7. Het college betoogt dat de rechtbank het vorenstaande ten onrechte heeft overwogen. Daartoe voert het college aan dat uit het besluit van 30 augustus 1967 niet blijkt van onoverkomelijke planologische bezwaren tegen de bestemmingswijziging van het plangebied en dat het ruime tijdsverloop sinds dat besluit op zichzelf niet met zich brengt dat een redelijk denkend en handelend koper ten tijde van de aankoop van de woning niet had behoeven te verwachten dat het beleidsvoornemen van het bestemmingsplan ‘Braken West’ van 13 juni 1966 nog ten uitvoer zou worden gebracht. Voorts voert het college aan dat het beleidsvoornemen van de structuurvisie geen betrekking heeft op het plangebied. Dat in de toelichting bij het bestemmingsplan 'Schoolstraat Noord Drunen’ van 29 januari 2008 niet naar dat beleidsvoornemen is verwezen, is geen reden om de voorzienbaarheid van de planologische verandering niet tegen te werpen, aldus het college.

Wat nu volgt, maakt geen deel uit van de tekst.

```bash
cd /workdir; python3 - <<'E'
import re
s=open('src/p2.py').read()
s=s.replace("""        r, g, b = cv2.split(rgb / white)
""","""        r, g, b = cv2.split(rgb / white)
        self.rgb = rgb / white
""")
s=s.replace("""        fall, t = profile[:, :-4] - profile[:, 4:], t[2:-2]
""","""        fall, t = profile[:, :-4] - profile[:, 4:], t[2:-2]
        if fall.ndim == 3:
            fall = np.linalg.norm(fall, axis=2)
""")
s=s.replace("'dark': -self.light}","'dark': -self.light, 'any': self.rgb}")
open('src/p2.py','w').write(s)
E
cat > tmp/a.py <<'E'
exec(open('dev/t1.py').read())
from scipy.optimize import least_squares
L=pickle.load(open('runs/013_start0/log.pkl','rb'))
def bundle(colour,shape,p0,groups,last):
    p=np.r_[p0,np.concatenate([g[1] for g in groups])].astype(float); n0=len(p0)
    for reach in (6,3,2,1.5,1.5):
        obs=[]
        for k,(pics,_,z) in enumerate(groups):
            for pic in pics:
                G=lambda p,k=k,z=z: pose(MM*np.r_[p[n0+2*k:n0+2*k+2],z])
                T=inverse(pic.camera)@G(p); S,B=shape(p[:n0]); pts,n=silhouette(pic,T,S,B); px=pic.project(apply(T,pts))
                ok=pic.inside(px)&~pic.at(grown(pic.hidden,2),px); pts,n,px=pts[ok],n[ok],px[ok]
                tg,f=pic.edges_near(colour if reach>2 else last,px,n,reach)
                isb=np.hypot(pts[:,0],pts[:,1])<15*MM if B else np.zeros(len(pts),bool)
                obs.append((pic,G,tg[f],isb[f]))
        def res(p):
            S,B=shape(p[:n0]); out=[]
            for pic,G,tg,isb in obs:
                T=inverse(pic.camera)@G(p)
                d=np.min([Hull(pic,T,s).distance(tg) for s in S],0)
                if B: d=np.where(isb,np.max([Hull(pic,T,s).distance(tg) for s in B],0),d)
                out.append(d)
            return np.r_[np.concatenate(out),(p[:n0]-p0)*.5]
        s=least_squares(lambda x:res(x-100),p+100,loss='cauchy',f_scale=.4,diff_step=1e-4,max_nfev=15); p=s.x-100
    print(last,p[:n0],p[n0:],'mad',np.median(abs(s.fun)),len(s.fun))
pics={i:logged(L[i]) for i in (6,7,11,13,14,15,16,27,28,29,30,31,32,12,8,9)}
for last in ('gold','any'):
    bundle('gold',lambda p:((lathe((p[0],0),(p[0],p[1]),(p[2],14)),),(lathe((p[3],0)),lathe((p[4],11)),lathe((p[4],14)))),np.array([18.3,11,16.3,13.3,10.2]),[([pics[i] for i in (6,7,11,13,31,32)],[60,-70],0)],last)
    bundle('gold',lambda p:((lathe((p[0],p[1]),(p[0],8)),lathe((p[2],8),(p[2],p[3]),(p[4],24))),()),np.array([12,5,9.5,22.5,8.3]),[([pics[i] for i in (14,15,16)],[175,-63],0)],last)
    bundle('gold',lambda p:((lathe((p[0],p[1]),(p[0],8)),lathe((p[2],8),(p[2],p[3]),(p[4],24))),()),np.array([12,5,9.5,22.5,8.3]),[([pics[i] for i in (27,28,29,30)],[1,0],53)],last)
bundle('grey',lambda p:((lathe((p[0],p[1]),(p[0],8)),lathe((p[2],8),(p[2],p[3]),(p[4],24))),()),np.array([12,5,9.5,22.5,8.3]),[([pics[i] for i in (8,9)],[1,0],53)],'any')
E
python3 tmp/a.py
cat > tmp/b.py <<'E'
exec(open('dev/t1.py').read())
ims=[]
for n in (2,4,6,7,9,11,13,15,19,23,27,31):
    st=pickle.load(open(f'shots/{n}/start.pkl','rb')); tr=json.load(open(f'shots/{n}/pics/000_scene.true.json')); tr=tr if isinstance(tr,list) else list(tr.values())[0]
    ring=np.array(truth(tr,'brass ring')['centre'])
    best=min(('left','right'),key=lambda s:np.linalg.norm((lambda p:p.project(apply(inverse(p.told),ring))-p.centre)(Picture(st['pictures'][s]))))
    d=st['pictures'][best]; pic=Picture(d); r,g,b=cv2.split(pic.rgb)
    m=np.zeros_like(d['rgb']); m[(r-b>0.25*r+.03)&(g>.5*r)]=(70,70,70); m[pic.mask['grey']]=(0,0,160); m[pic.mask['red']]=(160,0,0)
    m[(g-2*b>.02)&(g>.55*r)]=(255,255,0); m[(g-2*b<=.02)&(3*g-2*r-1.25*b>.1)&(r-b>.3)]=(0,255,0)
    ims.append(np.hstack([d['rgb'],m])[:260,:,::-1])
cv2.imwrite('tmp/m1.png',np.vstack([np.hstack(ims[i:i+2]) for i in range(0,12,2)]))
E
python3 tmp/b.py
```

7.1. Indien ten tijde van de aankoop van een onroerende zaak voor een redelijk denkend en handelend koper aanleiding bestond om rekening te houden met de kans dat de planologische situatie ter plaatse in ongunstige zin zou veranderen, is de planschade voorzienbaar en blijft deze voor rekening van de koper, omdat hij in dat geval wordt geacht de mogelijkheid van verwezenlijking van de negatieve ontwikkeling te hebben aanvaard.

Om voorzienbaarheid te kunnen aannemen, is vereist dat er een concreet beleidsvoornemen is dat openbaar is gemaakt, niet dat een dergelijk beleidsvoornemen een formele status heeft.

7.2. Niet in geschil is dat het bestemmingsplan ‘Braken West’ van 13 juni 1966 een concreet beleidsvoornemen behelst om woningbouw in het plangebied te realiseren. Voor zover de door het college van gedeputeerde staten vastgestelde gebreken van het bestemmingsplan nog te repareren waren, door gebruik te maken van de mogelijkheid op de voet van artikel 30 van de WRO een nieuw plan vast te stellen, dient te worden vastgesteld dat van deze mogelijkheid geen gebruik is gemaakt. Ten tijde van de aankoop van de woning op 17 juni 2003 was, naar voorts dient te worden vastgesteld, geen andere concreet beleidsvoornemen openbaar gemaakt. Van een redelijk denkend en handelend koper kan in dit geval niet worden verwacht dat hij geruime tijd langer dan tien jaar na het onthouden van goedkeuring door het college van gedeputeerde staten aan een voor hem nadelige bestemmingsplanwijziging nog rekening houdt met de kans dat de planologische situatie in het plangebied desondanks in ongunstige zin zal veranderen. Dit betekent dat geen grond bestaat voor het oordeel dat de rechtbank ten onrechte heeft overwogen dat de planologische verandering ten tijde van de aankoop van de woning niet voorzienbaar was.

Het betoog faalt.

8. Het hoger beroep is ongegrond. De aangevallen uitspraak dient te worden bevestigd.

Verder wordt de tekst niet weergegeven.